First documented in connection with the Borghese Collection in 1833, this painting is a product of the Florentine workshop of San Marco, as is suggested by the monogram – a cross with two rings – visible in the centre of the composition. Inventories and critics have variously attributed the panel to Fra’ Bartolomeo and Mariotto Albertinelli. It depicts the Holy Family with the infant John the Baptist, who holds up a cross with a scroll. God’s appearance to Moses is represented in the landscape behind the Virgin.
Salvator Rosa, 115 x 94 x 8 cm
Rome, Borghese Collection, 1833 (Inventario Fidecommissario Borghese 1833, p. 23; Della Pergola 1959). Purchased by Italian state, 1902.
Datato lungo il bordo del tavolo '1511'.
In basso, al centro della composizione, monogramma della bottega del convento di San Marco di Firenze formato da una croce racchiusa da un doppio anello.

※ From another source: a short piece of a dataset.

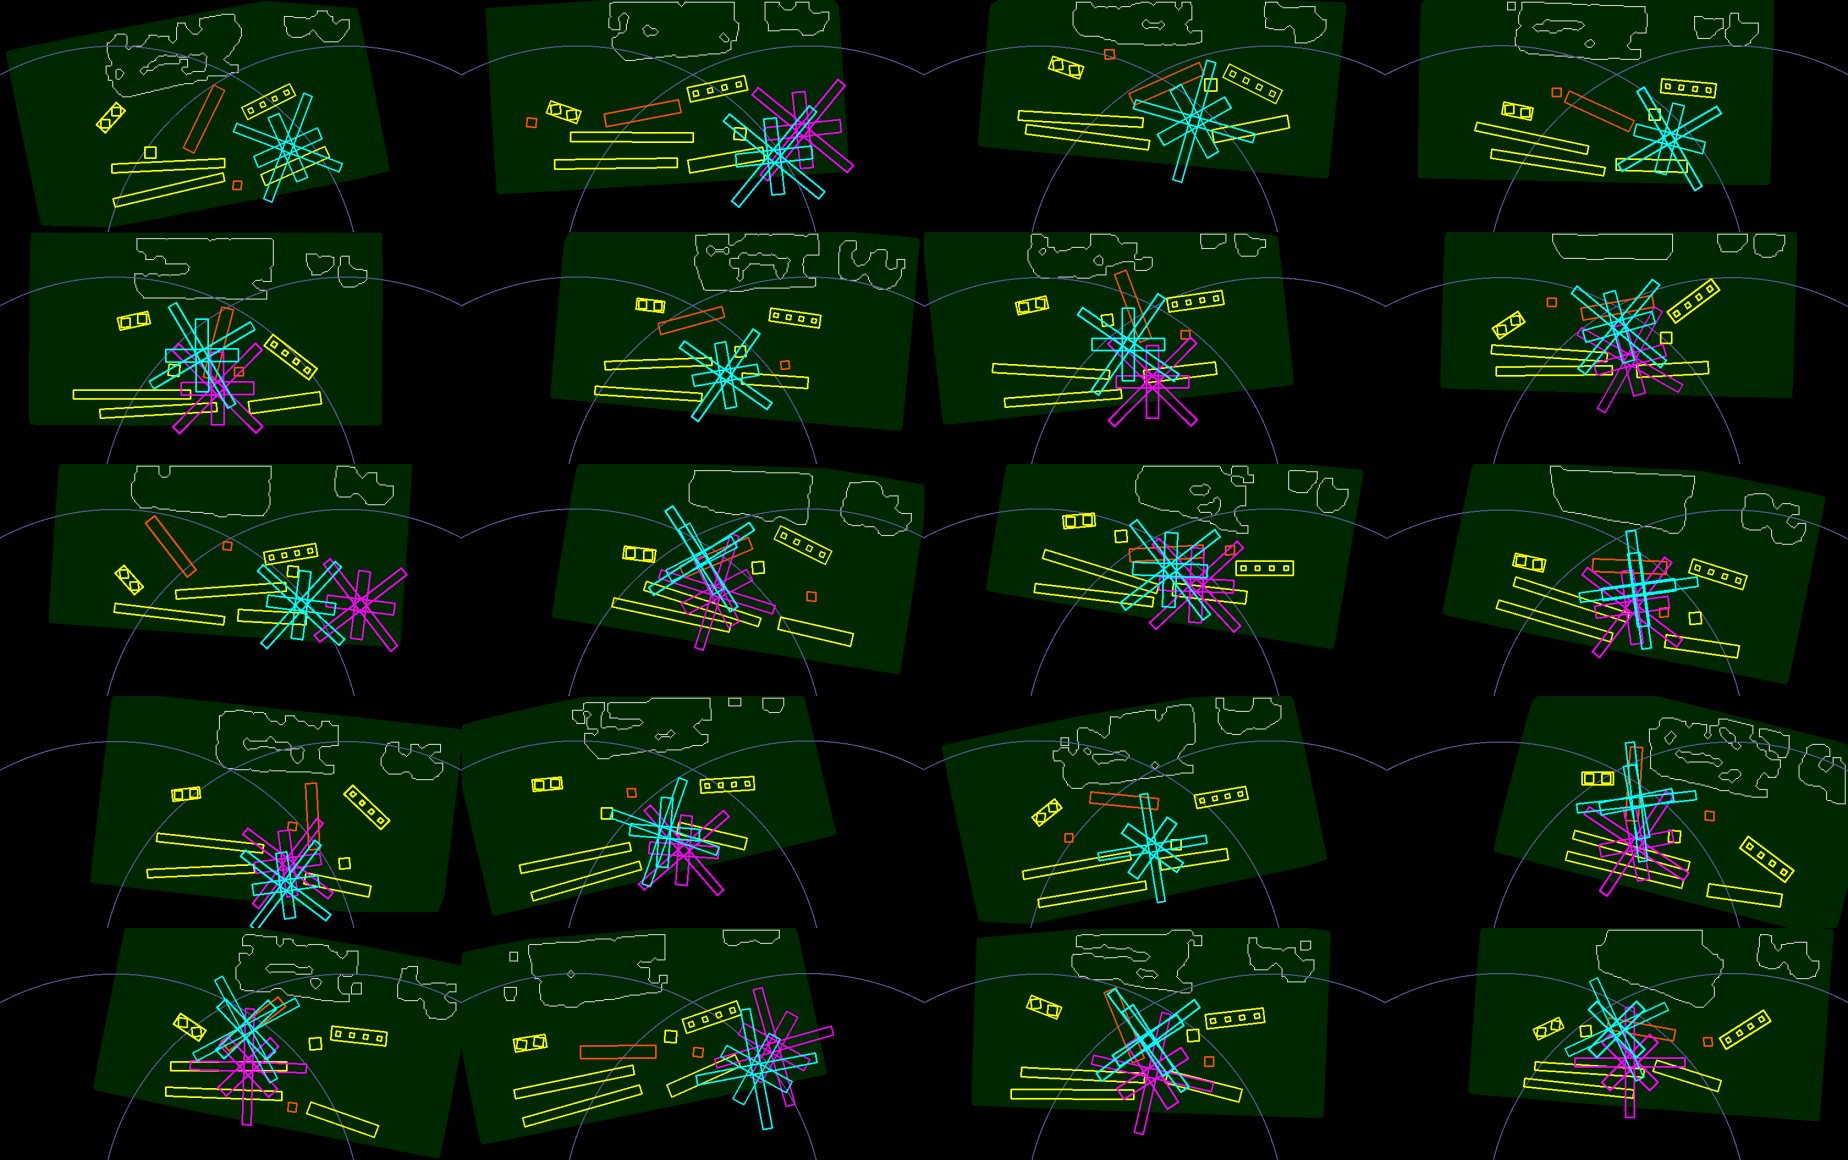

The provenance of this panel is unknown. It was first cited in connection with the Borghese Collection in the 1833 Inventario Fidecommissario as a work by Fra’ Bartolomeo. While Cavalcaselle (1864) rejected this attribution, Morelli (1897) revived it, proposing also the name of Mariotto Albertinelli. This scholar, in fact, argued that the work was executed by both artists working together, as is suggested by the presence of the monogram at the centre of the composition, a cross enclosed by two rings, the symbol used by the Florentine workshop of San Marco. Furthermore, the date shown on the edge of the table on which the Child is leaning – 1511 – corresponds to the period of close collaboration between Albertinelli and Fra’ Bartolomeo.
Nonetheless, the debate over the artist still continues, dividing critics between those who maintain that the entire work was by Albertinelli (Knapp 1903; Longhi 1928; Della Pergola 1959; Becherucci 1960; Borgo 1976; Padovani 1996), those who propose that it was a collaborative effort of the two artists (Gruyer 1886; Mündler 1891; Venturi 1893; Herrmann Fiore 2006), and those who claim that Albertini painted over a cartoon prepared by the Dominican friar. (Berenson 1909; Id. 1936). This uncertainty is fully comprehensible, especially in light of the existence of other versions of the work – in the Mond collection (National Gallery, London), in the Galleria Corsini (Florence) and in the private Moss collection (Riverdale, NY). The Borghese exemplar is clearly one of those works for which certain attribution is problematic, as products of the San Marco workshop – and of busy ateliers generally – were painted in series, beginning from a common prototype. In his work on the Adoration in the Mond collection, Cecil Gould took these considerations into account, going on to propose that the Borghese and Corsini versions derived from a single cartoon. For his part, Ludovico Borgo (1974) assumed the existence of an original, now lost, by Fra’ Bartolomeo in the San Marco workshop.
A new twist was given to the critical debate in the context of the Florentine exhibition on Fra’ Bartolomeo. Diagnostic testing conducted on that occasion brought to light several elements of which scholars had until then been unaware. One of these was that the Borghese painting revealed several changes of strategy during its execution, while the Corsini version did not, suggestion that the latter was a copy of the former (Padovani 1996). Nonetheless, the discovery of the Holy Family of Riverdale, which has been definitively ascribed to Mariotto (Padovani 1996), has led critics to reassess the question of attribution of the Borghese panel: in spite of its high quality, it does not so clearly show those stylistic characteristics to permit us to attribute it with complete confidence to either Mariotto or Fra’ Bartolomeo; the present writer is in agreement with this view.